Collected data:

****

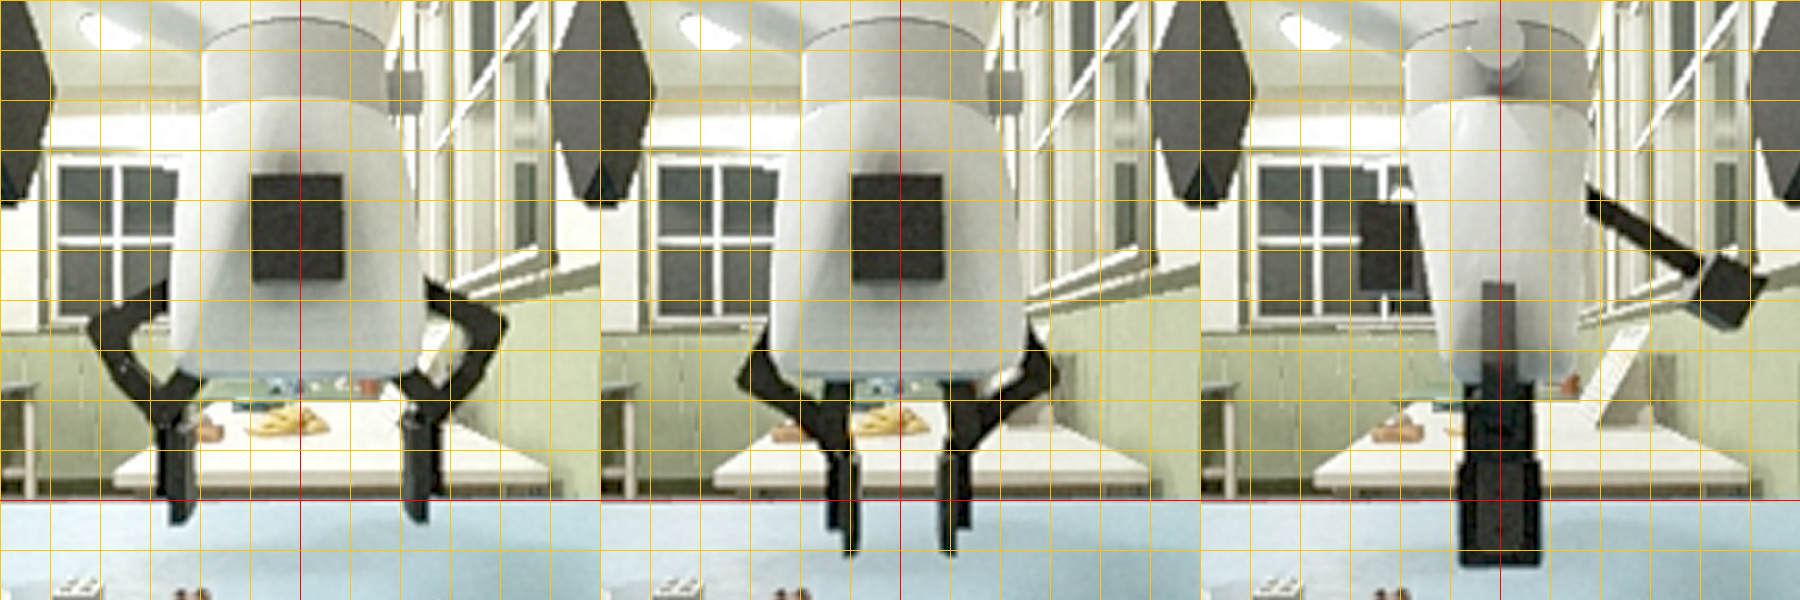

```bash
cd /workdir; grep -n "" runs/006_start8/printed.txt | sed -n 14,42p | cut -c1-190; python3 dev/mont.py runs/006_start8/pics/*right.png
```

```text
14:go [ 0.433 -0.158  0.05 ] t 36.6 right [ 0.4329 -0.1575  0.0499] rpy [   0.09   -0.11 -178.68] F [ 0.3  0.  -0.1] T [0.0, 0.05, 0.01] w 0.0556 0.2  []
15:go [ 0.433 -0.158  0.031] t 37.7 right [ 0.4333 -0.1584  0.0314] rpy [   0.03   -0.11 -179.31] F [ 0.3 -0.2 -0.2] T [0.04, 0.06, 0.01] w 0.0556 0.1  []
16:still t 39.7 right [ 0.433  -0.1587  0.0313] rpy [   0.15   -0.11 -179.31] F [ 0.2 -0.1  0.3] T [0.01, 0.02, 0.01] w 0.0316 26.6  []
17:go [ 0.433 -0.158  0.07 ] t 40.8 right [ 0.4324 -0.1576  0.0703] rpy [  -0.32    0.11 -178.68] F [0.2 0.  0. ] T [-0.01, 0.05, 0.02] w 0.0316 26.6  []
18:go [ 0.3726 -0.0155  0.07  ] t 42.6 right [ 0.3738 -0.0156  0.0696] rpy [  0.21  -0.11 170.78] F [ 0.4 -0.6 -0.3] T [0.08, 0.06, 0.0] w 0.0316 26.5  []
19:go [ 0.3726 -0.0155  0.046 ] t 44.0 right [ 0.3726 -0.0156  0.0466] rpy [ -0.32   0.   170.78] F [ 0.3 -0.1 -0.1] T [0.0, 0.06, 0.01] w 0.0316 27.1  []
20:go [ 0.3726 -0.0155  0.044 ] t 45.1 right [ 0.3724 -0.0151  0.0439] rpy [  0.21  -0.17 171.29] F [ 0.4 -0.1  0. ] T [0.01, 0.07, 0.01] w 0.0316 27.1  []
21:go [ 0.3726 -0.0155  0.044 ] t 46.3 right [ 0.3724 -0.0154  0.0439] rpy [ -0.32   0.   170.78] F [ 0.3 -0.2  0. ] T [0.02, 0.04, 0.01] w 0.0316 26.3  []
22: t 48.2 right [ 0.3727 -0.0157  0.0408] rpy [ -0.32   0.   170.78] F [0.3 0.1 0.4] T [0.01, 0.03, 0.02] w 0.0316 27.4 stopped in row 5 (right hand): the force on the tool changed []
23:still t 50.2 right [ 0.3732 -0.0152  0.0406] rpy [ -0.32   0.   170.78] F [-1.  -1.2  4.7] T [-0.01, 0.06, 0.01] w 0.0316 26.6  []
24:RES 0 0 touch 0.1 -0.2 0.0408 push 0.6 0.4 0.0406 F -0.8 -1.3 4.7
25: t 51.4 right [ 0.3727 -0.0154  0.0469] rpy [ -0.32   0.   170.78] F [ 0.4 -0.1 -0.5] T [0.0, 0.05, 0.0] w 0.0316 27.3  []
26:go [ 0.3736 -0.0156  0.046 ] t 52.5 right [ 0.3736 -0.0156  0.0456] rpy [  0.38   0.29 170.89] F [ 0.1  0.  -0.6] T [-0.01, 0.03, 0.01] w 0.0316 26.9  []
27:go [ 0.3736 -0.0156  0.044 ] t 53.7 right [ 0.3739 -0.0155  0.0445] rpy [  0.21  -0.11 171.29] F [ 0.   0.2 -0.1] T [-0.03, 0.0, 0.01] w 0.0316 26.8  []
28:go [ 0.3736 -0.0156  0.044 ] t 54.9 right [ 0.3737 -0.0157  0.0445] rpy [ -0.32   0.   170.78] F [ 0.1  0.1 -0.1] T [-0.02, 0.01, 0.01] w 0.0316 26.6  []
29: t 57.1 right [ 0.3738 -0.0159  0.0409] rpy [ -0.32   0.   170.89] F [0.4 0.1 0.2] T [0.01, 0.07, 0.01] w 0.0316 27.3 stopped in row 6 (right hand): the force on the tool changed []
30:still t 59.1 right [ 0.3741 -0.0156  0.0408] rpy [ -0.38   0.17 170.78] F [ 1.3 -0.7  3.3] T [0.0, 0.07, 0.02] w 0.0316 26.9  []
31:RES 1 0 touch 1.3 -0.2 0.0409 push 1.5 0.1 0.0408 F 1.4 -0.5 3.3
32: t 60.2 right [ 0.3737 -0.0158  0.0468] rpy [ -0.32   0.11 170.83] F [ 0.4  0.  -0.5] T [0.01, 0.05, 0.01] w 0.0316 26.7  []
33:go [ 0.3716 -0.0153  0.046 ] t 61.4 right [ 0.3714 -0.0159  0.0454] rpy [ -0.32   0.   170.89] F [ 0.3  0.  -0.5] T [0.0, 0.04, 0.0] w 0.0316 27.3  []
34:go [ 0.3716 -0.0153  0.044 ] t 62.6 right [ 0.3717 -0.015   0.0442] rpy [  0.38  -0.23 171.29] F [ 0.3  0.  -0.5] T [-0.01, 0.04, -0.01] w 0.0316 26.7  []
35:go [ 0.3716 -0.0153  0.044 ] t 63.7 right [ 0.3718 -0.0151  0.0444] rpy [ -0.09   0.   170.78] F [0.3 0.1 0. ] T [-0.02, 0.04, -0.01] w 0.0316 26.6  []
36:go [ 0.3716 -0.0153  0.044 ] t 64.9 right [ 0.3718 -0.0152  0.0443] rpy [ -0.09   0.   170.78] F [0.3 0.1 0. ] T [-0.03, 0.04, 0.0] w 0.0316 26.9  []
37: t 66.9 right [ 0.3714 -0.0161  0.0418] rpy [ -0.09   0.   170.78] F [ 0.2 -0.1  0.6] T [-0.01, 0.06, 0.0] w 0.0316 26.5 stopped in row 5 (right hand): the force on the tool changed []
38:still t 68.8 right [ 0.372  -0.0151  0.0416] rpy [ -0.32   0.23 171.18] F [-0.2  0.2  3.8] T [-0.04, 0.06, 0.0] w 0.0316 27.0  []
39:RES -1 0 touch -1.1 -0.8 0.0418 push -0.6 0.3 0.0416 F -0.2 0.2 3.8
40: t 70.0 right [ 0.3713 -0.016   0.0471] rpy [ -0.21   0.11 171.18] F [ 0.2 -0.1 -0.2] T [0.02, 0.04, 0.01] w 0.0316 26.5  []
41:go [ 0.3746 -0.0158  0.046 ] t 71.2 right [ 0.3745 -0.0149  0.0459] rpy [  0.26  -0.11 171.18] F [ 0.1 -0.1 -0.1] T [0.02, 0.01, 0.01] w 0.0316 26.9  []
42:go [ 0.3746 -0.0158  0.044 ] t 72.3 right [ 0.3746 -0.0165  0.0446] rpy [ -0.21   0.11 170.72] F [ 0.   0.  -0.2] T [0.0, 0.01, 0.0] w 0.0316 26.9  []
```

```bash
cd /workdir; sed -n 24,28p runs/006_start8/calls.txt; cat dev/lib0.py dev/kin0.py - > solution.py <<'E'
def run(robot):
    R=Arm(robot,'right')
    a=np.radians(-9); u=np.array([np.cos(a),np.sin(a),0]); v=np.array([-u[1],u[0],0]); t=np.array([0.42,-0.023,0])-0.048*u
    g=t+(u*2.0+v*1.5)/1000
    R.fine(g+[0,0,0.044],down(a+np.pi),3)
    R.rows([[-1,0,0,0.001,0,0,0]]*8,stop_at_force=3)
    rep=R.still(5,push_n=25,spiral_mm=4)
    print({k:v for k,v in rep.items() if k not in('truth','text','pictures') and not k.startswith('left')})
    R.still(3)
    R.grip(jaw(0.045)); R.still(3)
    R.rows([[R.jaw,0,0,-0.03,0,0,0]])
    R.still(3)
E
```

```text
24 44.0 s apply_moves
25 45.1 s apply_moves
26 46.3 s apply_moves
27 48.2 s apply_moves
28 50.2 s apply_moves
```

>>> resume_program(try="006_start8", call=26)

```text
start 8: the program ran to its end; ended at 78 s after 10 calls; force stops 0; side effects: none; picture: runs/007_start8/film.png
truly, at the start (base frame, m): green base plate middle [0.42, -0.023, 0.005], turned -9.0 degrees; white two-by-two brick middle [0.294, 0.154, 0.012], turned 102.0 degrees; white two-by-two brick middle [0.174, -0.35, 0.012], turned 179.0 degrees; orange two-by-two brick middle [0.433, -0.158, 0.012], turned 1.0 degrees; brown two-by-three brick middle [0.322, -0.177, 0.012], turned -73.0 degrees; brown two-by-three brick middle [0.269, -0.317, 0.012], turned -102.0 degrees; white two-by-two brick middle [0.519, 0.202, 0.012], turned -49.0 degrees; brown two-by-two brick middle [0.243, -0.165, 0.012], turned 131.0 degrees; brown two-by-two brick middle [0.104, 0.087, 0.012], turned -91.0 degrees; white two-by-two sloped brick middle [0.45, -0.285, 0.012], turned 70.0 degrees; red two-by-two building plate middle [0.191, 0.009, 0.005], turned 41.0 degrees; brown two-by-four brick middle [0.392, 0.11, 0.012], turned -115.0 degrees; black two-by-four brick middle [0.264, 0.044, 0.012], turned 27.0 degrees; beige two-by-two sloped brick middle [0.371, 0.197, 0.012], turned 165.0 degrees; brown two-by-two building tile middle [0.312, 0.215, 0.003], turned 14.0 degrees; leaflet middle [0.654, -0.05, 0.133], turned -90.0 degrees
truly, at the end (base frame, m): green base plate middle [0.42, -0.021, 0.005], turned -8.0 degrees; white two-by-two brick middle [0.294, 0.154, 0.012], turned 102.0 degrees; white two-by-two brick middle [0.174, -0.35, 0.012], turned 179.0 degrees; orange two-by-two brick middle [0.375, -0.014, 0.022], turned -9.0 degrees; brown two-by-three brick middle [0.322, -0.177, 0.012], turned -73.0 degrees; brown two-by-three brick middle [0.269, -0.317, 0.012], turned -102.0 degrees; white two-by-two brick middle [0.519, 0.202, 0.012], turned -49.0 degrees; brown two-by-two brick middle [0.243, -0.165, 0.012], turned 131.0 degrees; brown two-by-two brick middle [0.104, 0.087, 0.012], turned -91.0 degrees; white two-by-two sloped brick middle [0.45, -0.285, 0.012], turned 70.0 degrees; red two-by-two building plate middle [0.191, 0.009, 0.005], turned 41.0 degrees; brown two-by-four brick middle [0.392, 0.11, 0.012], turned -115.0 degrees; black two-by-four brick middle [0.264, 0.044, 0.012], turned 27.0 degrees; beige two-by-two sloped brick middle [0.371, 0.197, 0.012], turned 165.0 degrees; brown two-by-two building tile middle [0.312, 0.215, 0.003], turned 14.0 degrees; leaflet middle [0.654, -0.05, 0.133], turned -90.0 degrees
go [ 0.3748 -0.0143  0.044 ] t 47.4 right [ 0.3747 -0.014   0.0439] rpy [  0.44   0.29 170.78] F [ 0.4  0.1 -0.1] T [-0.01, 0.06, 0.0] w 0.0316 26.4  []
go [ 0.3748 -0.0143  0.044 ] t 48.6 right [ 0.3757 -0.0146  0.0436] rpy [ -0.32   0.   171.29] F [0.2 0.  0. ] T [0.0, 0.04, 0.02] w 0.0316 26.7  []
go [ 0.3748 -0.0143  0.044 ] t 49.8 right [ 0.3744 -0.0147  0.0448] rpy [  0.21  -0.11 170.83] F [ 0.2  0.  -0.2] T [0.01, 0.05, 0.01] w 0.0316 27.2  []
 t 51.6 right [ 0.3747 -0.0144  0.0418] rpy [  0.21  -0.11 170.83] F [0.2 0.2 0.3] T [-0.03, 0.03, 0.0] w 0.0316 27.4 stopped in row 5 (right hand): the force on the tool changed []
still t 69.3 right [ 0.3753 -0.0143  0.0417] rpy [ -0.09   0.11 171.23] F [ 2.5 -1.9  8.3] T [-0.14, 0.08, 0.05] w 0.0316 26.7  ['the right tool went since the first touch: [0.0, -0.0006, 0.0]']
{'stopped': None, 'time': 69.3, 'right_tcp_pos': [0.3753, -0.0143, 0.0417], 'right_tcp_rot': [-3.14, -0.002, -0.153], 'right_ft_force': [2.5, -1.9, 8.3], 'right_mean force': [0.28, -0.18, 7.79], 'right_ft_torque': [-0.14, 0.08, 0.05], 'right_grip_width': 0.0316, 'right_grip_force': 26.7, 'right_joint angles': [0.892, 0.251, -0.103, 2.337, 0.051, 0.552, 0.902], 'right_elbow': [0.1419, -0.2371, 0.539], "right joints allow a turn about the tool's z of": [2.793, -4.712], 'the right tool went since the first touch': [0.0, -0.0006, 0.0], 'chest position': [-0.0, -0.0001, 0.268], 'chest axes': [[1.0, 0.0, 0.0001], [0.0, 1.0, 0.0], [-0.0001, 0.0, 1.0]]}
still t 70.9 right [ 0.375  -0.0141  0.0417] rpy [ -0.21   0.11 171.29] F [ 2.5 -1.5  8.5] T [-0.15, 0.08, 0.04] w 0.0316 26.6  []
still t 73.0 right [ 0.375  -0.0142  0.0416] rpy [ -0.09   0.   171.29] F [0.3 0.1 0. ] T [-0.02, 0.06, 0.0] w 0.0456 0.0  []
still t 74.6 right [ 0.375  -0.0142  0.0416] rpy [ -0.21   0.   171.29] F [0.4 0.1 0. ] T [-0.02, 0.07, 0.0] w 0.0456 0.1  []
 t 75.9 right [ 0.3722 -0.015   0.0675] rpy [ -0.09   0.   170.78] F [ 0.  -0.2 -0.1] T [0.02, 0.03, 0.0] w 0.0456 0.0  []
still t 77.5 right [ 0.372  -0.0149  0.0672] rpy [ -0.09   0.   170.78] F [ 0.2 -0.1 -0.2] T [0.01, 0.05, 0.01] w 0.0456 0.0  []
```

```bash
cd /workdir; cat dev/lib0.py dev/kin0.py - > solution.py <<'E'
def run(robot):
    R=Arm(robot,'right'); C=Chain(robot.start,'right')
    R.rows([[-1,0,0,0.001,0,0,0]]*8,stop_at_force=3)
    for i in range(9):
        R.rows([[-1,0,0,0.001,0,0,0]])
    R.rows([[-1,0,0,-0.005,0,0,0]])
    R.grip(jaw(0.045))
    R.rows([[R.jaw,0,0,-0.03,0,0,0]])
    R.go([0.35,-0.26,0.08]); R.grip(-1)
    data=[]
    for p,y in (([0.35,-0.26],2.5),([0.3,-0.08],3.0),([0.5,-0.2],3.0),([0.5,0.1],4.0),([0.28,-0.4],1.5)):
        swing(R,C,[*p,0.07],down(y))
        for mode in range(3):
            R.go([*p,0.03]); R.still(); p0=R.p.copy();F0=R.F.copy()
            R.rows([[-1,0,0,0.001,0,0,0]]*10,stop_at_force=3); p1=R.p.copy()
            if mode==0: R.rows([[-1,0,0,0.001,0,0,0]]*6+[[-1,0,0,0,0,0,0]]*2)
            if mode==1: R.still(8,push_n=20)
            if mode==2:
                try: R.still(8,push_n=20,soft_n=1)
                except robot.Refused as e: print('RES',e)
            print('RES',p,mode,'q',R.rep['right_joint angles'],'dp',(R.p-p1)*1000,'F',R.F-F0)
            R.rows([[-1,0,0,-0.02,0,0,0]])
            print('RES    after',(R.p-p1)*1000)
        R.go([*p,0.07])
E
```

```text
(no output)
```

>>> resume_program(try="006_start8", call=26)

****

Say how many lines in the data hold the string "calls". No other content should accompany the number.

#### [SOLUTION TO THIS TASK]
2